Я стояла перед дверью, настраивая себя войти в общую раздевалку, где можно было оставить оружие и при желании раздеться. Если б мы только знали, как много среди охранников будет женщин, то сделали бы две раздевалки, но никто даже не подумал об этом при планировании, или, возможно, ликантропов просто не беспокоит нагота, даже в душе, так что, быть может, только мне было так чудовищно неловко от этого. Как бы то ни было я мечтала об отдельной женской раздевалке, пока топталась на пороге открытых дверей. Очень и очень сильно. Но как и со всеми женщинами-спортивными обозревателями, которым говорили, что у них с мужчинами-журналистами равные шансы взять у игроков интервью, вот только все равно придется войти в душевые и попытаться задать свои вопросы, возможно, обнаженным мужчинам — понятия равенства не существует, есть только разные уровни неравенства и степени вашей борьбы с этим. Черт.
Нужно ли мне крикнуть: «Девчонка в раздевалке!», как в некоторых профессиональных спортивных раздевалках? Я вдруг осознала, что мне было гораздо комфортнее, когда внутри был один из моих любовников, а вот мысль о том, что там мужчины, которых я никогда не видела голыми или даже не имела на это «права», смущала меня еще больше. Я не настаиваю на том, что в этом есть смысл, просто рассказываю, что чувствую.
Кто-то подскочил к открытой двери так быстро, выбежав прямо на меня и заставив неловко отступить. Я с трудом устояла на ногах. Это была одна из новеньких женщин-охранников из Лос-Анджелеса. Она была выше меня ростом, с квадратным типом фигуры, а шириной плеч гордились бы большинство мужчин.
Своей недюжинной массой, она едва не опрокинула меня на задницу.
— Ой, я… очень извиняюсь.
Даже на ее темной коже, прекрасного глубокого коричневого оттенка, словно она загорала до невероятного черного при каждой возможности, был заметен алый румянец.
— Все в порядке, — заверила я.
Она коснулась моей руки, словно убеждаясь, что я в порядке, а затем опустила руку, как будто не знала, что делать.
— Я тебя не видела. То есть не заметила. То есть…
Я рассмеялась.
— Все в порядке, Пепита, верно?
Она кивнула.
— Да, я Пепита, но все зовут меня Пеппи.
— А как ты хочешь, чтобы тебя звали? — спросила я.
На мгновенье она, казалось, смутилась, а затем ответила:
— Пеппи. Я не такая уж и маленькая, — она развела руки в стороны, чтобы казаться еще шире.
— Не нужно извиняться за то, что не миниатюрна. Зато ты способна поднять такой вес, который мне и не снился.
С довольным видом она провела рукой по черным коротким волосам, заправляя прядь за ухо. Либо она совсем недавно подстриглась так коротко, либо очень долго ходила с длинными волосами. Некоторые привычки остаются с нами на многие годы, после того как необходимость для них проходит.
На ней до сих пор были мешковатые спортивные шорты и огромная мужская футболка, словно на тренировке она хотела скрыть свое тело, а может в этом было просто удобно, и я проецировала на нее свои чувства.
— Только закончила тренировку? — спросила я.
Она кивнула, улыбнувшись.
— Да.
— Но еще не приняла душ.
Улыбка померкла.
— Нет, — она опустила взгляд, не смотря больше в мои карие глаза.
— Там слишком много мужчин и не хватает уединения?
Она быстро взглянула на меня, а затем снова уставилась в пол.

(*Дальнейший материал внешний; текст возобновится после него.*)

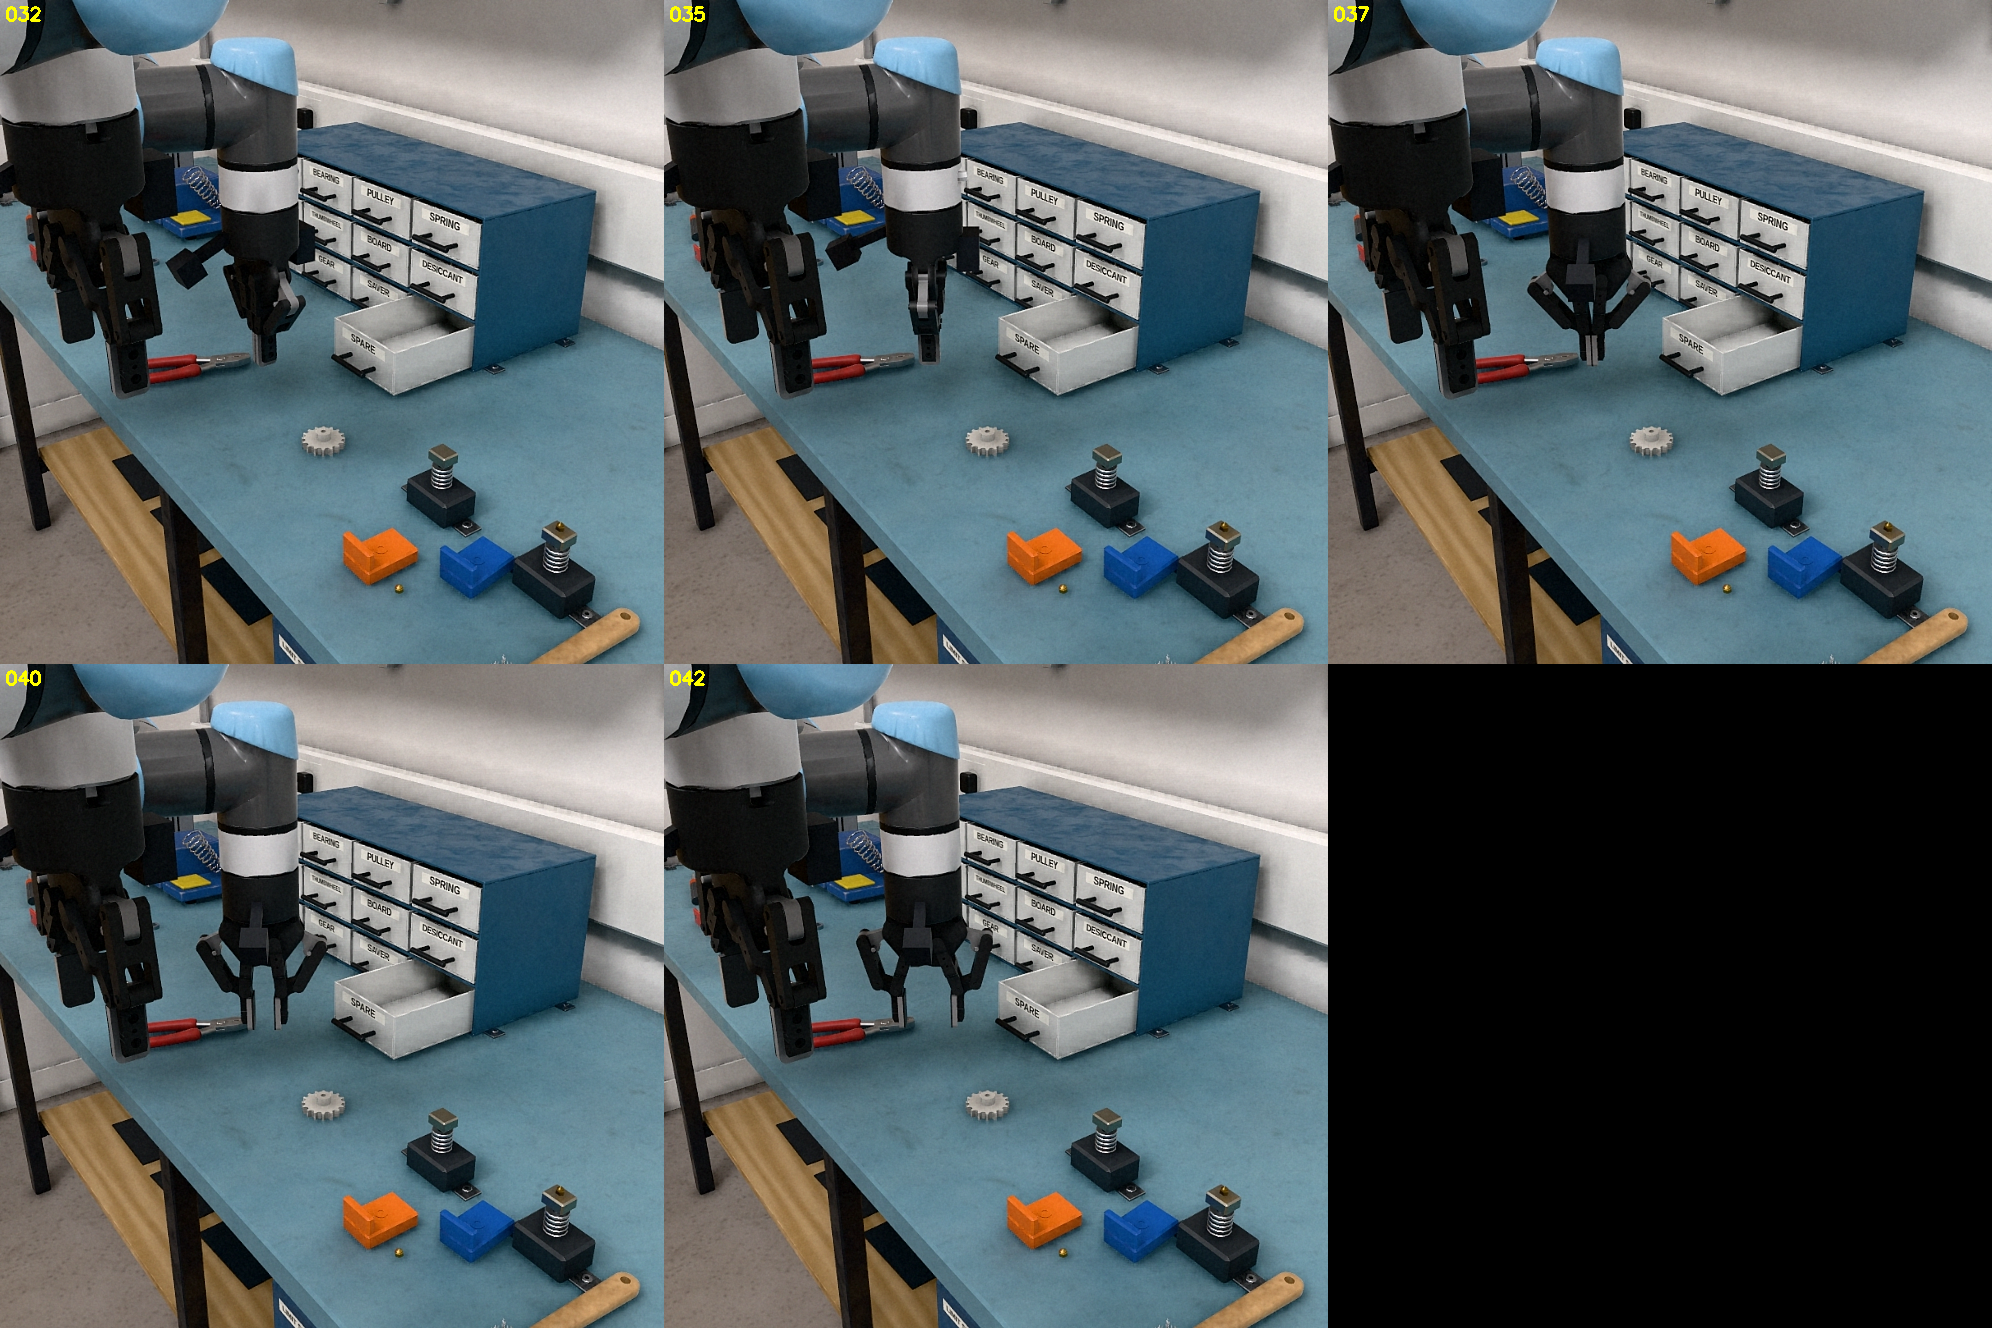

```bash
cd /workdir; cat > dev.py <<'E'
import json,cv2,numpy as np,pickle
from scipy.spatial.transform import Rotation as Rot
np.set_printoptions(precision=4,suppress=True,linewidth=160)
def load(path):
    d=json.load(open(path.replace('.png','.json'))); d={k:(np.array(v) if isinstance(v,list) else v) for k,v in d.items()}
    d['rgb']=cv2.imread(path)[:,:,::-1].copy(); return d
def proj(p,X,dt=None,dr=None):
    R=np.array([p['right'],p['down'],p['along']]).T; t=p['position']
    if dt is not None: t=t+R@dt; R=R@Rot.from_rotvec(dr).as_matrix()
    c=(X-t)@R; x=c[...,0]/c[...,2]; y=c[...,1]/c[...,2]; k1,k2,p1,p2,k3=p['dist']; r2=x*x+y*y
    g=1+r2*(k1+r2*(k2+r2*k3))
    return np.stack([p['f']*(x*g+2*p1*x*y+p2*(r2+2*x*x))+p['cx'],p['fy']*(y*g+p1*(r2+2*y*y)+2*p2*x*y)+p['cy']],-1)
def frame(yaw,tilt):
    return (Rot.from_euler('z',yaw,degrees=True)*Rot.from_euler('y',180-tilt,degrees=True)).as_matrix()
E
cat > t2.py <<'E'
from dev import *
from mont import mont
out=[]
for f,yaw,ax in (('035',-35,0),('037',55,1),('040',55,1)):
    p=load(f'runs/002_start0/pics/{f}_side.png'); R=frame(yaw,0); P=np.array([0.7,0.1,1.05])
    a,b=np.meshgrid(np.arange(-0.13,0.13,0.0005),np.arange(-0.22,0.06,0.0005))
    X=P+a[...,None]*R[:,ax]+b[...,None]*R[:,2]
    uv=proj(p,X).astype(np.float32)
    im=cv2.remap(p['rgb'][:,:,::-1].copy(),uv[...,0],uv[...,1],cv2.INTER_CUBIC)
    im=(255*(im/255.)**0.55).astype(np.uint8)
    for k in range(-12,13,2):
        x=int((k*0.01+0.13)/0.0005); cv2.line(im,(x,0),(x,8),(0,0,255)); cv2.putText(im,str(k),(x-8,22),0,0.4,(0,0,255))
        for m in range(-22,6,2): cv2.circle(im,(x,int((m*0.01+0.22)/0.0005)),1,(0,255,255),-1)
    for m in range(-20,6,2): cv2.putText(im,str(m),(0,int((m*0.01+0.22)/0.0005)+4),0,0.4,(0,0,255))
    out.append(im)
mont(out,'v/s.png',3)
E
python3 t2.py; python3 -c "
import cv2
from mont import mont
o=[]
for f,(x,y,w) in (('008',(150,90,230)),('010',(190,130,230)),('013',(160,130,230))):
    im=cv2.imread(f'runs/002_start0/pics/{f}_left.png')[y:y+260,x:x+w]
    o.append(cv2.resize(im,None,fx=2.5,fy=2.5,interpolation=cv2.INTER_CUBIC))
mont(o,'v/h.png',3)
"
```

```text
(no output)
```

— Знаю, что мы все оборотни, и у нас не должно быть проблем с наготой, но…
— Ты все равно единственная девушка среди парней, большинство из которых симпатичны и держат себя в форме, и при этом вы все должны делать вид, что друг друга не замечаете.
Она посмотрела на меня.
— Да, дома мы не занимались подобным такими многочисленными группами. Клодия сказала, что она это делает, значит и я могу.
— Она сейчас там? — спросила я.
Пепита, то есть Пеппи, покачала головой.
— А когда Клодия сказала тебе это?
— Когда показывала нам тренажерку. Мы спросили, где женская раздевалка, и она ответила, что в этом вопросе мы должны быть такими же профессионалами, как и в любой другой сфере нашей работы.
— Очень похоже на Клодию, — заметила я.
— Я знаю, что она права, но… — она снова опустила взгляд.